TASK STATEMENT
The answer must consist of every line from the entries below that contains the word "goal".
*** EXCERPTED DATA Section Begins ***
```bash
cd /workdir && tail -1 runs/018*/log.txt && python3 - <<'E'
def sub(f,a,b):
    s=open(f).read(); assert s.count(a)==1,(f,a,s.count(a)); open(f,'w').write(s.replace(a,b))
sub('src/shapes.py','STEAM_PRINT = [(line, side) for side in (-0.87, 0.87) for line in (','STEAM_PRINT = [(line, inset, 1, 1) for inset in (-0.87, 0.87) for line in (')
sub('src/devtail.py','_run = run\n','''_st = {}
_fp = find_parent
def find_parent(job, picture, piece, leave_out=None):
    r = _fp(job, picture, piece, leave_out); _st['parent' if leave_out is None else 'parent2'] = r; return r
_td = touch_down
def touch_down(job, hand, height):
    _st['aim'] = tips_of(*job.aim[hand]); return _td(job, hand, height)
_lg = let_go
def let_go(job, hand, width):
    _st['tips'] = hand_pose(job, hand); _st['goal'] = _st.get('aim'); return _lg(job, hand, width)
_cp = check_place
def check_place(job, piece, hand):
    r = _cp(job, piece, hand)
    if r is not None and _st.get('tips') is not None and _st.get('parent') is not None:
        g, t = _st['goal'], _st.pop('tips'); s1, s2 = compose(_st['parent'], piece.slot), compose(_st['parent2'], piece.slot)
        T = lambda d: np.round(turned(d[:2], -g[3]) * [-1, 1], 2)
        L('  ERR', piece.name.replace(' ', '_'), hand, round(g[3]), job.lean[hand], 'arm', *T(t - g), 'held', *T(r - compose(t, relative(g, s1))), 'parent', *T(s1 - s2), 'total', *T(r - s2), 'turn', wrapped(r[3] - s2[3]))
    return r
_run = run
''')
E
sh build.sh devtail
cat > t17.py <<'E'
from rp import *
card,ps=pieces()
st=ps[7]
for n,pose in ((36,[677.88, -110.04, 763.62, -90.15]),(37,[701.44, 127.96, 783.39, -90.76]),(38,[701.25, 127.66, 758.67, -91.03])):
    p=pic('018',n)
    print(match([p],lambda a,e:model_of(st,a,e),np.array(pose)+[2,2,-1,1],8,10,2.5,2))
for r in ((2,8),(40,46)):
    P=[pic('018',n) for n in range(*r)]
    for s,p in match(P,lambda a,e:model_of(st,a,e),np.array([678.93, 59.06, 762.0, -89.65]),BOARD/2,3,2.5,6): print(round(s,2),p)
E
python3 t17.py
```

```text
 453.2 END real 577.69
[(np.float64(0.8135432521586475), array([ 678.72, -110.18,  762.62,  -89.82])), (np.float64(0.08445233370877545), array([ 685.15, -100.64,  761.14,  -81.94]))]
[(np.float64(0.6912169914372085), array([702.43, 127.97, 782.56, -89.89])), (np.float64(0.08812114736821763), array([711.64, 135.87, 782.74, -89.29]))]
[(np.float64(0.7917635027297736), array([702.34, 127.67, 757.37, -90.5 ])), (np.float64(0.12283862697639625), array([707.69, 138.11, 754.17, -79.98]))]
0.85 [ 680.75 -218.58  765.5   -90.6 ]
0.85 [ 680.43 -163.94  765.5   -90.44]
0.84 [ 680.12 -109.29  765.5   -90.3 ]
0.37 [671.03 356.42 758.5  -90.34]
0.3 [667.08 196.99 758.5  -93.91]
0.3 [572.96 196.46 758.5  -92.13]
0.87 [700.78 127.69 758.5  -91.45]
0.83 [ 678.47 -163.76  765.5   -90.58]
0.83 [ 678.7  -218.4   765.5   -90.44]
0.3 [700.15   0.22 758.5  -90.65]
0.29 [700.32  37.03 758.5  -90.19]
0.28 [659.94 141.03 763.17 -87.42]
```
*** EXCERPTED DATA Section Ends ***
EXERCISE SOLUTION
    _st['tips'] = hand_pose(job, hand); _st['goal'] = _st.get('aim'); return _lg(job, hand, width)
        g, t = _st['goal'], _st.pop('tips'); s1, s2 = compose(_st['parent'], piece.slot), compose(_st['parent2'], piece.slot)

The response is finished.